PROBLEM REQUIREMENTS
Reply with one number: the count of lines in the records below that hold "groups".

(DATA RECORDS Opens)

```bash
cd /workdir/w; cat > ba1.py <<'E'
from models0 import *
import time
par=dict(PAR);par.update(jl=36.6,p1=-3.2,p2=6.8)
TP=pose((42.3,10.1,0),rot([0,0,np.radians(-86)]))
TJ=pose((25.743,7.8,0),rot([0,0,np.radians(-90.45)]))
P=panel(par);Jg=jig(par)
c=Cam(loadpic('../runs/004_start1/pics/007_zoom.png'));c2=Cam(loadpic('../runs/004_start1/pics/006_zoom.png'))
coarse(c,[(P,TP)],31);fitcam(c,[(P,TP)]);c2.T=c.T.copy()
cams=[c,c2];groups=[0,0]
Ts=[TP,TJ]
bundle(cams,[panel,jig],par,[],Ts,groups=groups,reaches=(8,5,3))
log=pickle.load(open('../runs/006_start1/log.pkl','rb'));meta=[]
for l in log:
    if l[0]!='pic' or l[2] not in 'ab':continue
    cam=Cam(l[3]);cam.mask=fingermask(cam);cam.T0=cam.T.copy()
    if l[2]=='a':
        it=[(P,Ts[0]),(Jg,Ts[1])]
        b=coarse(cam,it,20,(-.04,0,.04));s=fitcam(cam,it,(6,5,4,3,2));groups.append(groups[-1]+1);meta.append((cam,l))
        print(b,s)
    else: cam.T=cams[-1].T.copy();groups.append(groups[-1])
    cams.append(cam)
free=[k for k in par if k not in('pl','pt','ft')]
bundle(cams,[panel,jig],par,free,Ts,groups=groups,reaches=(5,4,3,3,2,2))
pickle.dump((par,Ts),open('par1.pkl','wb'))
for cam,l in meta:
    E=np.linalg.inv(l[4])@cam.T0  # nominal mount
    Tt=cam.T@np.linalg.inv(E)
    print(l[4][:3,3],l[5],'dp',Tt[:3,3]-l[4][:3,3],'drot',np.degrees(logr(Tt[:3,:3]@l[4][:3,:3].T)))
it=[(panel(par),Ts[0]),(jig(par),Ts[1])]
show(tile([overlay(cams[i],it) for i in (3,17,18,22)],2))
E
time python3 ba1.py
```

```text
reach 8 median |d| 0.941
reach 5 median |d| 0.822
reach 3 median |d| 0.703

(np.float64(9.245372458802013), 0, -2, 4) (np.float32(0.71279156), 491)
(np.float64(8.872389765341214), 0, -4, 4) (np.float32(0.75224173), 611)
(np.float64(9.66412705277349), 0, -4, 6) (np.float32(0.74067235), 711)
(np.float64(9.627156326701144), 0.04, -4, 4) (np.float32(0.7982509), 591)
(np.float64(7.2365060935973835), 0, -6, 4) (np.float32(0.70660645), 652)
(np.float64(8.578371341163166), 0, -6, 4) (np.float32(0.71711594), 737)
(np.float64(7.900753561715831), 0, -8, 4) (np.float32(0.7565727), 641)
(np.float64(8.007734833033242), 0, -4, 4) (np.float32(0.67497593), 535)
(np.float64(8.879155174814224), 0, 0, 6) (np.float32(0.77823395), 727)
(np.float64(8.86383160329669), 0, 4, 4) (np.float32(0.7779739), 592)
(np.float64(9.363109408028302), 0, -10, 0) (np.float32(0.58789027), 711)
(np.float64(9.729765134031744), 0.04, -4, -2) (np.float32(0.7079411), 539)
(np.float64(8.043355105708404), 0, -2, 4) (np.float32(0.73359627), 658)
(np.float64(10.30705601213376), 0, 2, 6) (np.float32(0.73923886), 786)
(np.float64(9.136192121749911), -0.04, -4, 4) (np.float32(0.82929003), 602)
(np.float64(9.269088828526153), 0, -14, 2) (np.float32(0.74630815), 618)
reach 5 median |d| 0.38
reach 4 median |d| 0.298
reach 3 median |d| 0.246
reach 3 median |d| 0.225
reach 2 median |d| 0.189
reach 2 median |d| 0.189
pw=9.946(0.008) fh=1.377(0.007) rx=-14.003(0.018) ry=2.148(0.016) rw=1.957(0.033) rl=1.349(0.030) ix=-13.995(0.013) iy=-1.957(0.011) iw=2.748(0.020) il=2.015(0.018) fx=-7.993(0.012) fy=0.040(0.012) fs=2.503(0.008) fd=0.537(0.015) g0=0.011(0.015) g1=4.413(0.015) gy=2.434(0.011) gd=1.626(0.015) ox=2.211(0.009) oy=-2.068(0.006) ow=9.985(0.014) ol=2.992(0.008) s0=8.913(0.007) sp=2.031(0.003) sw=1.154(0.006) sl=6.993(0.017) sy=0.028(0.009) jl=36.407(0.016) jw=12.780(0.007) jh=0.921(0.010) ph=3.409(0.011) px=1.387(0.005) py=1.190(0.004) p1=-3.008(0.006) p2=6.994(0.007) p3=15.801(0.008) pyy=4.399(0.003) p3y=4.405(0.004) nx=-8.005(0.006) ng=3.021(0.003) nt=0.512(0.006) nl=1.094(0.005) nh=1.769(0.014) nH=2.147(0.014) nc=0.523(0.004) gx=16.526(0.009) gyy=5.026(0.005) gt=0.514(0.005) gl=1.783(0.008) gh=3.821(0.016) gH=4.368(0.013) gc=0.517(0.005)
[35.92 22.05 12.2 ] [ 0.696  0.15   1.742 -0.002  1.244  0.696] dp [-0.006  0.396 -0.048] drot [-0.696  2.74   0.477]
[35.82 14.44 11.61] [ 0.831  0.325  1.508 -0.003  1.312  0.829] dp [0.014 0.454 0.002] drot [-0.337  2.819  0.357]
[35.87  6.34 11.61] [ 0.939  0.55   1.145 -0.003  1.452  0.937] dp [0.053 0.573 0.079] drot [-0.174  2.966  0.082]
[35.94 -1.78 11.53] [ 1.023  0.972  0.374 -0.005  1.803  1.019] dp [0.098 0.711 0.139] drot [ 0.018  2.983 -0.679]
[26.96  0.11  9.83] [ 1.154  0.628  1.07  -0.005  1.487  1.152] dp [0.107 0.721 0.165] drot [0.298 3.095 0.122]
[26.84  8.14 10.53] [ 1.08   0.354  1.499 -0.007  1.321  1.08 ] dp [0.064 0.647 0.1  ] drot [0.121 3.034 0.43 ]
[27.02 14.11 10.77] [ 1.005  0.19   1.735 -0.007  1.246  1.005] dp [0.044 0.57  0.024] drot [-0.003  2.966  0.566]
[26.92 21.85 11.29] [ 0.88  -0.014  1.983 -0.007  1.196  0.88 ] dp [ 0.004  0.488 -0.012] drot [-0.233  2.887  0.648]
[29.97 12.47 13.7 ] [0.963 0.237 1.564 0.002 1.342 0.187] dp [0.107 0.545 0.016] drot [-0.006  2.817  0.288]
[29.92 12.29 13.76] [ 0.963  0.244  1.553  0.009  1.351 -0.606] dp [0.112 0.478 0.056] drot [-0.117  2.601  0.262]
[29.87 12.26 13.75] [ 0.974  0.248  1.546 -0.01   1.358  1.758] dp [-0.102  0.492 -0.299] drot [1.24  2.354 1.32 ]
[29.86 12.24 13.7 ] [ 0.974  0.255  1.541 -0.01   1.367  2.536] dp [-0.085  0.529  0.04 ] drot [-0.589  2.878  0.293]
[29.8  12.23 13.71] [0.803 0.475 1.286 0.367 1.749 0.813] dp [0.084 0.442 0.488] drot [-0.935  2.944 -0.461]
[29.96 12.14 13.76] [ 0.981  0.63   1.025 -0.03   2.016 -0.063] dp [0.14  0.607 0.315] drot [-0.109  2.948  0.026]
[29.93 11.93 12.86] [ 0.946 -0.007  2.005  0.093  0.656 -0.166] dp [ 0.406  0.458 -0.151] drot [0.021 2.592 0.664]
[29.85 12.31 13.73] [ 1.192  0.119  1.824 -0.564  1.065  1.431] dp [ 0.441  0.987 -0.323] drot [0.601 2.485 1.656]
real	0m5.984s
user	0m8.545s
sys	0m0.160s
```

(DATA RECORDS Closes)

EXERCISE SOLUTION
5